Think of this as a usual class paper. Details:

  • Shoot for around 1500 words (not including references, if you have any). That’s the length of a short paper of about 5 pages.
  • Use headers and clearly mark your sections.
  • Use visualization! Display figures you had saved as external image files.
  • Your report should describe only the high-level details of your code implementation, much like you’d see in a published paper.
    • Use relative heading links to point readers to relevant sections of your rendered .md file(s). This is especially useful if you find yourself devoting too much space to implementation in the final report itself
  • What should you include in this report? Revisit the overall description of the project at the top of this page.
  • Have one paragraph at the end of your report devoted to the overall history and process of your project, warts and all. Document setbacks, false starts, and other difficulties you experienced.
    • This material should be contained to a single paragraph, and it shouldn’t set the tone for the whole report. Remember: research is always a work-in-progress. There’s a fine line between acknowledging challenges on the one hand, and undermining credibility in the eyes of readers on the other hand

Images folder and files

Your final_report.md file will need figures and graphs for illustration.

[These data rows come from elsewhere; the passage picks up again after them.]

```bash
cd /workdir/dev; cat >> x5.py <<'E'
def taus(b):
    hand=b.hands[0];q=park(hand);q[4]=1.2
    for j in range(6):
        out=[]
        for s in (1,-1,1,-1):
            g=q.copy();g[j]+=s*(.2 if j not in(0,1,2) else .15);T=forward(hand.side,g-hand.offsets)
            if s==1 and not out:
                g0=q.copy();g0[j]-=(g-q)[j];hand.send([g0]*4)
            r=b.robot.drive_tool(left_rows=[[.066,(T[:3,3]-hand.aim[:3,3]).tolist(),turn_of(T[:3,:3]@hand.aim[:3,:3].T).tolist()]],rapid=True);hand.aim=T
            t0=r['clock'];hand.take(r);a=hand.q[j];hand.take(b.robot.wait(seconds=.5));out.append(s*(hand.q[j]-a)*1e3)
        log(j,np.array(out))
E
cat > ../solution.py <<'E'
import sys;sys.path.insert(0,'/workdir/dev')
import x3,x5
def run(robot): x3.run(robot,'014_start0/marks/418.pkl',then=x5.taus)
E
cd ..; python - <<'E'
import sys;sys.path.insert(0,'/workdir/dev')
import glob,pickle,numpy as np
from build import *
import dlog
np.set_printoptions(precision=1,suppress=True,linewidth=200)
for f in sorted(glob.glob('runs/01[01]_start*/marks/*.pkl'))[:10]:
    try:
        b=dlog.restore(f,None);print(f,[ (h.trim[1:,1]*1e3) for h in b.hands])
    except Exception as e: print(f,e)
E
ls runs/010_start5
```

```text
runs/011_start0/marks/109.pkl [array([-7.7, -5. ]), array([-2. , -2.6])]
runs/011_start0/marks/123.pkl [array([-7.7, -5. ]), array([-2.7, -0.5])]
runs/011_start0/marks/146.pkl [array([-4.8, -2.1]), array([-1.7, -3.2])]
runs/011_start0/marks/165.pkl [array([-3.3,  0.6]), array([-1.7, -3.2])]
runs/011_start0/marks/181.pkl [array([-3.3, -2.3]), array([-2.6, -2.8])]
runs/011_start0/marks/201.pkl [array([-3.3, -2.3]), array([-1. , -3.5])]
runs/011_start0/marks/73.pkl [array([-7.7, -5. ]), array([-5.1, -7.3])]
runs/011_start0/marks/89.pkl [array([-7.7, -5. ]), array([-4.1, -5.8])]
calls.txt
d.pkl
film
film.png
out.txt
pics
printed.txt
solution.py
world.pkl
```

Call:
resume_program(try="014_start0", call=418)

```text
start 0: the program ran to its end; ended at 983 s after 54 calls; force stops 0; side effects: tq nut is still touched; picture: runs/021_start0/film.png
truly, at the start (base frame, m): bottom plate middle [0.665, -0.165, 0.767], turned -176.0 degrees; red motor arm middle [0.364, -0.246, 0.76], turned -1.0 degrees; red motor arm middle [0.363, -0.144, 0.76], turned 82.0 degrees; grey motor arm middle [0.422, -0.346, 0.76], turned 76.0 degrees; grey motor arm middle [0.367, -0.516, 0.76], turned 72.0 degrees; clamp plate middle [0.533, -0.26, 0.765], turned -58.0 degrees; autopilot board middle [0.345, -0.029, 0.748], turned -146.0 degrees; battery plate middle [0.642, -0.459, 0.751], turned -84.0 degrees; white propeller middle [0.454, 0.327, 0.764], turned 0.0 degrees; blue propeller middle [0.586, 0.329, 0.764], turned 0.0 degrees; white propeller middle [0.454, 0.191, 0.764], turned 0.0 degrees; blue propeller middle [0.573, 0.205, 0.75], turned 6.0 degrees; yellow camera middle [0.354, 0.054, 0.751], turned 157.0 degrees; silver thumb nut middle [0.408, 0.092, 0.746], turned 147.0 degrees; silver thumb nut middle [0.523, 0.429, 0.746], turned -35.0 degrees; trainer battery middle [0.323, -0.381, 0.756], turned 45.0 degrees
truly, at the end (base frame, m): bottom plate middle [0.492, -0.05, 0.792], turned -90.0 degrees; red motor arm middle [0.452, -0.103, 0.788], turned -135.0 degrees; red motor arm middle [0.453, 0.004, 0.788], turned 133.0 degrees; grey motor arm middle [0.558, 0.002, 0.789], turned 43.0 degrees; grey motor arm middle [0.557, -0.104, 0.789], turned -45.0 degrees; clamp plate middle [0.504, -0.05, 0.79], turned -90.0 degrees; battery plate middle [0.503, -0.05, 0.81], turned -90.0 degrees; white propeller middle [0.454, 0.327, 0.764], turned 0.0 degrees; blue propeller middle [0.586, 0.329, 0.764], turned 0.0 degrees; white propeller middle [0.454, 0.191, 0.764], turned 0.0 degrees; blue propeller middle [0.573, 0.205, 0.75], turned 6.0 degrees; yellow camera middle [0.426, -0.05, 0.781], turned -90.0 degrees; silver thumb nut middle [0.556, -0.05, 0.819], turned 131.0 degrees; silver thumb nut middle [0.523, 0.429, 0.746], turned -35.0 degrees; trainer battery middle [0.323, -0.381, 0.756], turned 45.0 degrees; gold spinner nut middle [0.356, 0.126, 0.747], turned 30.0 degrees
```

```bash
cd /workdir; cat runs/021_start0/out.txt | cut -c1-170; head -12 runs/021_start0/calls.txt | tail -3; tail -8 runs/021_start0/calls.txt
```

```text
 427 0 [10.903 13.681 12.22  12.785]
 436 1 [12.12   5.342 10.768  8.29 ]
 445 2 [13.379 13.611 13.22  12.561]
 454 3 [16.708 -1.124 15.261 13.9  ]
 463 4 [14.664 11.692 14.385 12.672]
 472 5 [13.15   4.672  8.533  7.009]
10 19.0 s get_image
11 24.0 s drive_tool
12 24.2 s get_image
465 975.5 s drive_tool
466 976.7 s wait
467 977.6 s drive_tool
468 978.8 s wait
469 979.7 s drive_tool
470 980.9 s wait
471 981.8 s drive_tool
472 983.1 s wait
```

  • Have a folder, named images or something, where all image files should go.
    • When you render a Quarto document that creates plots and uses format: gfm, it automatically creates a subfolder with figures as individual files, which you can easily drop into your slides. By default, this folder is named something like <doc-title>_files/figure-commonmark. You can override this default using the fig.path knitr option as a global option in your YAML header:
      knitr:
        opts_chunk:
          fig.path: "images/"
      
    • You can then plunk these image files into your final_report.md, where they serve as figures.
  • Under no circumstances are you allowed to use screenshots of RStudio outputs!
    • If you’re not sure how to save some image from your Quarto documents to plunk into your final_report.md, please ask

Your code: Quarto

The same usual guidelines for your Quarto documents continue to apply: your code should work correctly while walking the audience through the whole process. This time around, however, your code should be in a streamlined form: you should prune your code of any unsuccessful bits and experiments that have since been abandoned. In other words, your code documents should demonstrate your project in a lean and coherent manner. Some important points:

  • Think about you-in-six-months. What will you need to know once you forget all the little details?
    • As mentioned above, if readers need to acquire the raw data elsewhere, mention this very early in your Quarto document (or your first one, if there’s multiple)
  • For many of you, breaking down your code into multiple Quarto documents will make organizational sense. For example, the first file could focus on data clean-up effort (saving the result as a .csv or .Rds), and the second one takes from there and conducts data analysis, and so forth.
  • Pay attention to your outputs:
    • Make sure they’re meaningful (they’re in a format that’s useful for understanding what’s going on, they show the appropriate columns, etc.)
    • Avoid “splashing the console” (printing super-long outputs). If you want to print more than 10 lines of a tibble, pipe it into print(n=<however many rows you want to print>)
  • Your code may produce interim outputs (e.g., your data-cleaned .csv). If you decide against sharing them, make sure to exclude them from GitHub repo via .gitignore.
  • Inspect your rendered .md file(s) to ensure that they’re formatted correctly—do outputs make sense, do links work as expected, do figures show up? etc.